Torre de Babel

Aura Lucía Mera
07 de marzo de 2017 - 02:00 a. m.

San Andrés. Desde la terraza no me canso de mirar hasta alucinar las retinas con esos diferentes azules que terminan estallando en un big bang de espuma blanca. Me paro en la punta de Punta Sur, restaurante que reta las olas con su estructura de proa de un barco que se mete en el mar y permite ver venir olas gigantes que se chocan con furia contra el arrecife, formando remolinos indescriptibles, enfrentando corrientes contrarias que se estrellan como pequeños tsunamis encrespados, incansables en su juego de recogerse y volver a golpear.

San Andrés, Babel de culturas y razas.

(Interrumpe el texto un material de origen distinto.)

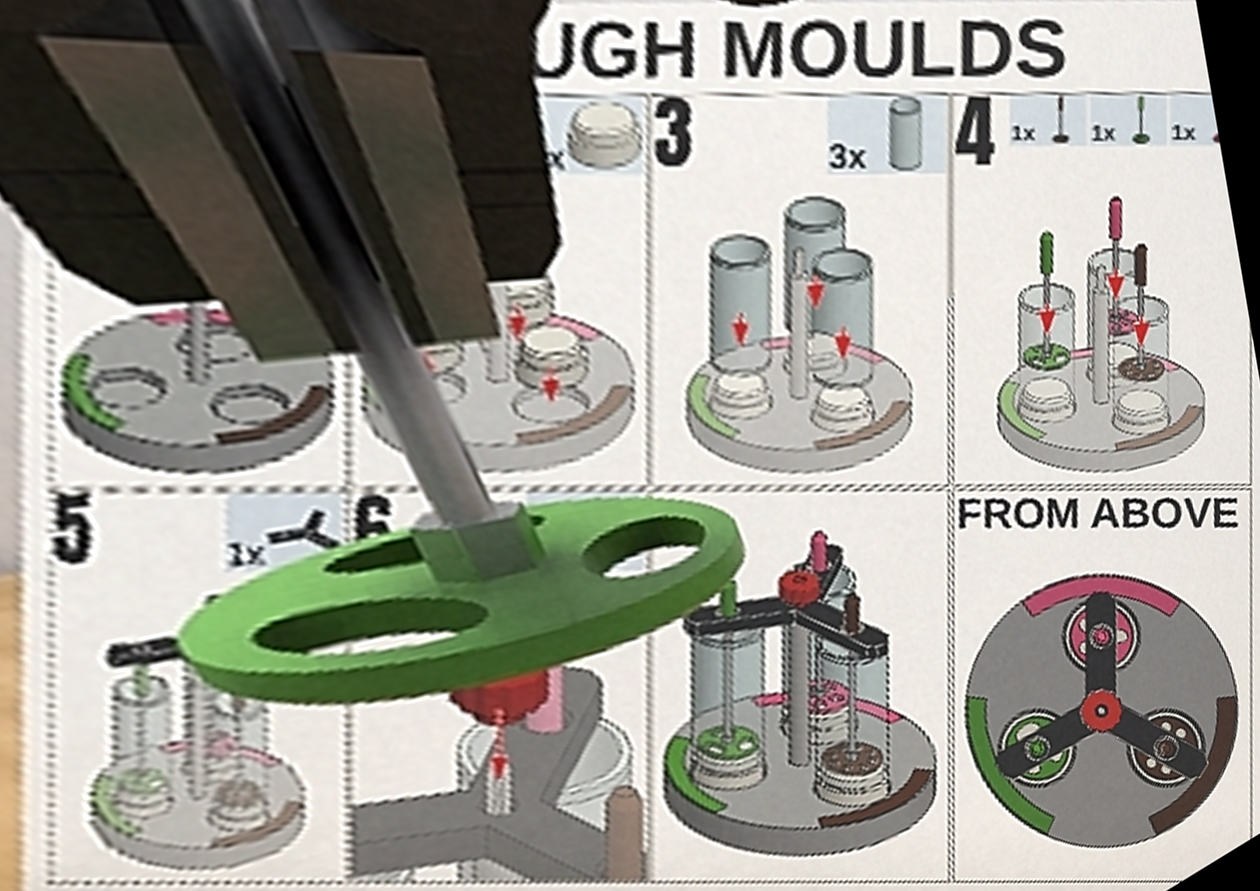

Desde 1500 poblado por africanos, británicos, escoceses, franceses, españoles y colombianos. Sus aguas tormentosas han visto pasar piratas como Morgan, Colón en su cuarto viaje, Thomas O’Neill, primer gobernante español, Louis-Michel Aury, francés que apoyó las causas independentistas. Hasta que, al fin de peleársela sin tregua, quedó adscrita a Colombia a comienzos del siglo XIX y se empezó a deshilachar cuando nuestro recordado Rojas Pinilla decidió declararla Puerto Libre y abrirla oficialmente al contrabando y la invasion fenicia de comerciantes de todas las calañas.

Empezó así el “turismo de chancleta” —no tengo nada contra las chancletas— que fue invadiendo como termita este tesoro de la naturaleza, no precisamente para disfrutar los siete azules de su mar, ni ver la danza de sus palmeras,o degustar el “rondo”, o caminar por esa arena blanca única, o caretear en el acuario y alucinar con el colorido de los peces. No, llegaron hordas del interior para comprar, comprar, comprar a lo bestia cajas, cajones, mochilas, maletas, tulas llenas de contrabando para vender y revender, irrespetando nativos, costumbres, tradiciones.

Después vino el apogeo del narcotráfico, que empezó a arrasar con todo desde los años 70 hasta los 90, convirtiendo este patrimonio frágil y único en la mayor caleta de drogas ilícitas, de fechorías, de vendetas, de prostitución, imponiendo la cultura traqueta de culos y siliconas para hacer saber que “sin tetas no hay paraíso”.

Esto permitió la invasión de “los bárbaros”. Hombres ávidos del dinero fácil que llegaron de todas partes del interior, imponiendo nuevos estilos de vida, pisoteando costumbres, embarazando jóvenes incautas o ambiciosas, convirtiendo la isla en un infierno sin salida. Un territorio superpoblado, pocas oportunidades laborales, fragilidad ecológica, desabastecimiento de agua y energía, sumado a la corrupción de muchos dirigentes que se han robado el presupuesto sin pudor.

Regreso después de dos años. Noto un cambio positivo. Aparte de la invasión caótica de motocicletas y jeeps destapados que alquilan a jóvenes ebrios, la lentísima pavimentación de la circunvalar, veo un centro limpio. Veo parques. Veo un malecón precioso. Veo casas nativas pintadas de colores. Veo más sentido de pertenencia. Veo más restaurantes. Más órden. Un jardín botánico precioso.

Pareciera, y ojalá no me equivoque, que así como después de los temporales llega la calma, San Andrés está volviendo, lentamente, pero sin retroceder, a su punto de equilibrio. Donde pueden convivir comerciantes, turistas y nativos respetándose mutuamente.

Posdata. Parece que el contrabando, como la corrupción, está llegando “a sus justas proporciones”, y esto en la isla de los siete colores es haber logrado su punto de equilibrio. Felicitaciones al Centro Cultural del Banco de la República. ¡Ojo con la sobrepoblación!